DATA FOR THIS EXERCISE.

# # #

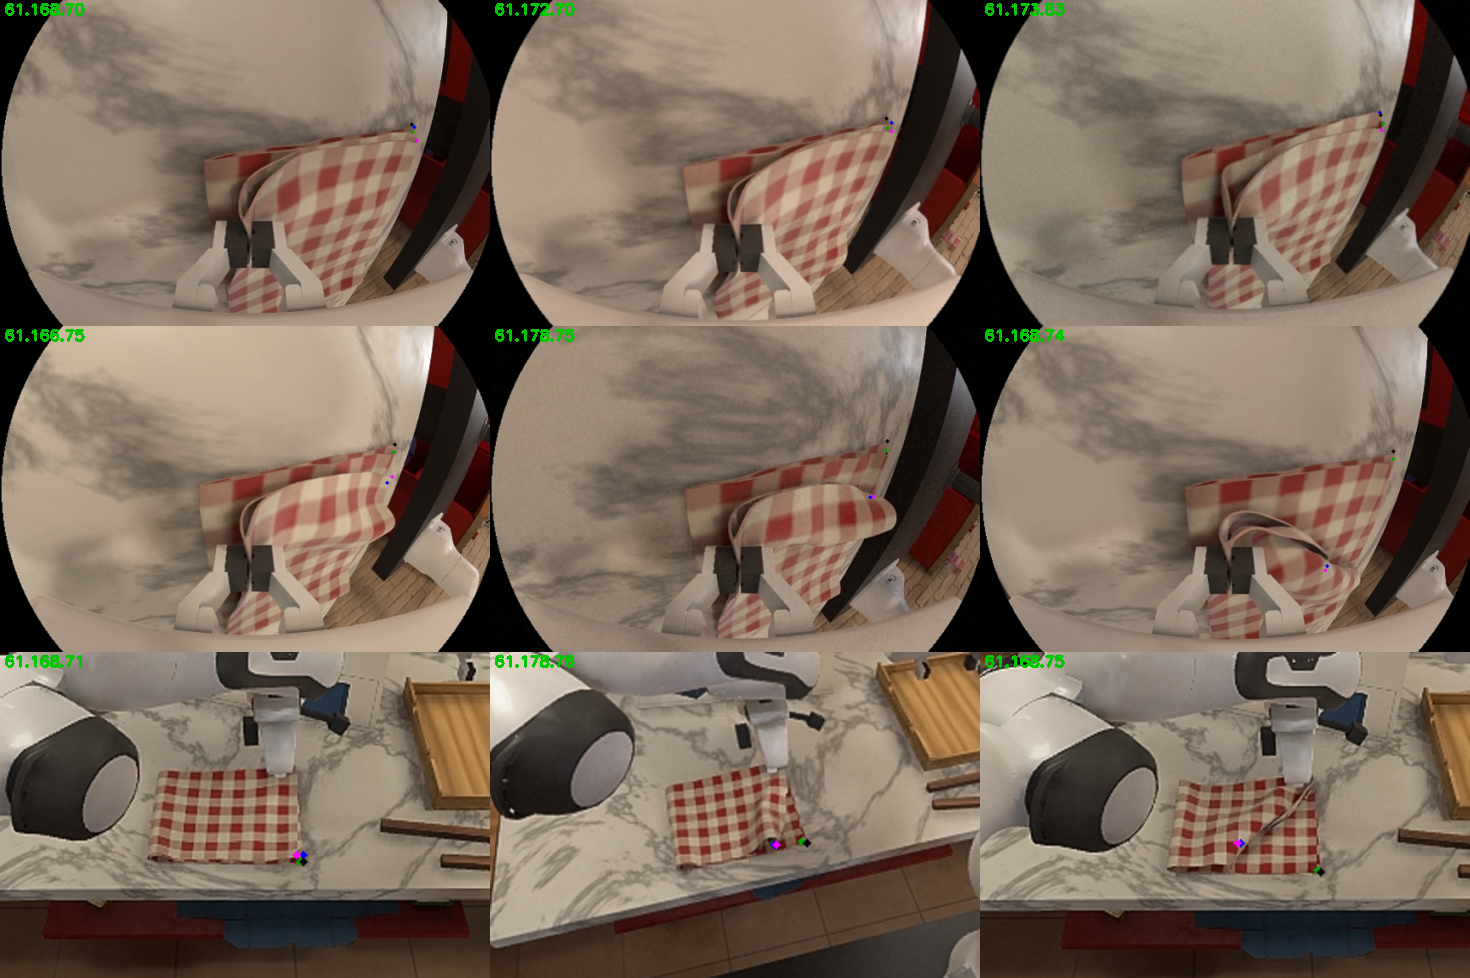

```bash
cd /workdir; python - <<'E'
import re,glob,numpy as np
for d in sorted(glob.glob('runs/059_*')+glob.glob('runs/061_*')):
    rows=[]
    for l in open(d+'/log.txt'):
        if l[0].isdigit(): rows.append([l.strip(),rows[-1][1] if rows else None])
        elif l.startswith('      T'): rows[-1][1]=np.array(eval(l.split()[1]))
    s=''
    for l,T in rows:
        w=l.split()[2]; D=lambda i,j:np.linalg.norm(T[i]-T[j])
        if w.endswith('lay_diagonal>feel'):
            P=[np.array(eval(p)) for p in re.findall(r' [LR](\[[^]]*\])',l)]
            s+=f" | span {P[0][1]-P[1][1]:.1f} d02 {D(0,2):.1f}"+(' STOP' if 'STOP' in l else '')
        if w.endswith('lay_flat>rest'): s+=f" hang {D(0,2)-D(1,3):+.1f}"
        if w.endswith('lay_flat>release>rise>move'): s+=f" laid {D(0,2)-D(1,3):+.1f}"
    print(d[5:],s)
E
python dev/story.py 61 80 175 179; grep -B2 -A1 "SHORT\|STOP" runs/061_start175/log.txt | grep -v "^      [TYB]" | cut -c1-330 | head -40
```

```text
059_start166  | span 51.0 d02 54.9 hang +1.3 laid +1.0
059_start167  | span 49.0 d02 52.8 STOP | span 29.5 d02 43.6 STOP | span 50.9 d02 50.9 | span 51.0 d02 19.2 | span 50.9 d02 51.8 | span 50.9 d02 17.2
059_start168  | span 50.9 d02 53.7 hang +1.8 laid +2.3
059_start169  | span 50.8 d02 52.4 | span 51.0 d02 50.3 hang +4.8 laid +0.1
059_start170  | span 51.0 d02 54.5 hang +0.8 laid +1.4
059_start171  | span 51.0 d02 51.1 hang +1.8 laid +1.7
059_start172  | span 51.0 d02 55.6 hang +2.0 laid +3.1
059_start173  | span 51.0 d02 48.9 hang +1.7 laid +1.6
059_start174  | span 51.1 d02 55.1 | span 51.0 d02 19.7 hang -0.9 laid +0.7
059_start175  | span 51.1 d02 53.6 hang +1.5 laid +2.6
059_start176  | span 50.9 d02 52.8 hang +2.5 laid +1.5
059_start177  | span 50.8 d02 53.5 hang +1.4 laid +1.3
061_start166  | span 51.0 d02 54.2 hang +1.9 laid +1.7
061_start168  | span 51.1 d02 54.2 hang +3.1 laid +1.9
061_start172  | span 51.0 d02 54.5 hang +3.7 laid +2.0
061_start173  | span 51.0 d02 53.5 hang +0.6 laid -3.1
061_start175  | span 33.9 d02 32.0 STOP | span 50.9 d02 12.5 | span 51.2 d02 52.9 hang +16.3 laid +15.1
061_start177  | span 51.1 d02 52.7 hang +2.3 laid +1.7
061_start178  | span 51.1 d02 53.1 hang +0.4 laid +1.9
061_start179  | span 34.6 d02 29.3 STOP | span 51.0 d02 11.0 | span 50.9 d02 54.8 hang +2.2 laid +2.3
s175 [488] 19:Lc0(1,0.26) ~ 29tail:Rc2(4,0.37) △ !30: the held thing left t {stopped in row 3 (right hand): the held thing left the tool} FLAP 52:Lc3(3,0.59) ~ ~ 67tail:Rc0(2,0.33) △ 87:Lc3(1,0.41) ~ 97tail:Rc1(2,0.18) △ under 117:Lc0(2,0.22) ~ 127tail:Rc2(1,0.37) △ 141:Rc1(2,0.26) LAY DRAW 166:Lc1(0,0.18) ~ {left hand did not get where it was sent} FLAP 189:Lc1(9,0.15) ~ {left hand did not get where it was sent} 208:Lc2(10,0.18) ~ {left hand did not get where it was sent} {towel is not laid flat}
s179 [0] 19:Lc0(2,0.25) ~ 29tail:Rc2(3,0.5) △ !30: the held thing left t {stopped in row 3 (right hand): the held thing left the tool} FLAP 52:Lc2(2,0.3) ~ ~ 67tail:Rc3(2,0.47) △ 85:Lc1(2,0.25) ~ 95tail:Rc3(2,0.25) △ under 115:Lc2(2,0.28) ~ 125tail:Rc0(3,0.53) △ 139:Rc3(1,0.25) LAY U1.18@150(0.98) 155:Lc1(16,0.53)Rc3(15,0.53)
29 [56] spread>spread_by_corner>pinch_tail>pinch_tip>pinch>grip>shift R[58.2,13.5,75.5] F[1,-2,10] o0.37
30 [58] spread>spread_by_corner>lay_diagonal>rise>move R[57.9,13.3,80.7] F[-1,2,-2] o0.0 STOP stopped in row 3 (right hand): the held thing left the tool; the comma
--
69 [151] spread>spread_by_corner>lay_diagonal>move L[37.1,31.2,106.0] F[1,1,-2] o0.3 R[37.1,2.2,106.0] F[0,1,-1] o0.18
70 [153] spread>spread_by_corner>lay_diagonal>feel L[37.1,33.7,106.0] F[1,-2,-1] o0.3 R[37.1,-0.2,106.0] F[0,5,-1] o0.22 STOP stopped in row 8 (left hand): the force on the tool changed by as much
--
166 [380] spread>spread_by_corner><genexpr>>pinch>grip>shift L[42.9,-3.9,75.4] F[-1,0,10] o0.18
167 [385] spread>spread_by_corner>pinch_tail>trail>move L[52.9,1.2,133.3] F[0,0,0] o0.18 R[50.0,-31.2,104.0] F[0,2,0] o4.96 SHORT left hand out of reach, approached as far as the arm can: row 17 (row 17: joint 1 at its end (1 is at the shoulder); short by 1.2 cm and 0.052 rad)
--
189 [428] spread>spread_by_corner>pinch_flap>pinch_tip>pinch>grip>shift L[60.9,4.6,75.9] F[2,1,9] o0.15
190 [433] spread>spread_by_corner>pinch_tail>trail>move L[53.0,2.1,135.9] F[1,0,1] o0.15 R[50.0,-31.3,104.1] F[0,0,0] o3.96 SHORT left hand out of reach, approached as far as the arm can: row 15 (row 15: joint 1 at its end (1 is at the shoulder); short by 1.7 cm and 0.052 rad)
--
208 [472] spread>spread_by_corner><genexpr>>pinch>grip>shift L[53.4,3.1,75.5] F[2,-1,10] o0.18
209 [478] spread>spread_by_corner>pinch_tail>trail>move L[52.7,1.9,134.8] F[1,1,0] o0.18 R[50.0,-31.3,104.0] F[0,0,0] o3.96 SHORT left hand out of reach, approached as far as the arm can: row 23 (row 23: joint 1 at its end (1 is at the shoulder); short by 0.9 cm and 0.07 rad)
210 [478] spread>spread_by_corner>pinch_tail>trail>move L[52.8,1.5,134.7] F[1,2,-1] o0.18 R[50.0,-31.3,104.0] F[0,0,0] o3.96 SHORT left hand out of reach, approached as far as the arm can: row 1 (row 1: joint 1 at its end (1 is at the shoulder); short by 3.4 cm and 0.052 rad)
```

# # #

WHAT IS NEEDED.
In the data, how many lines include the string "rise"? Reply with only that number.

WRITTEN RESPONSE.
2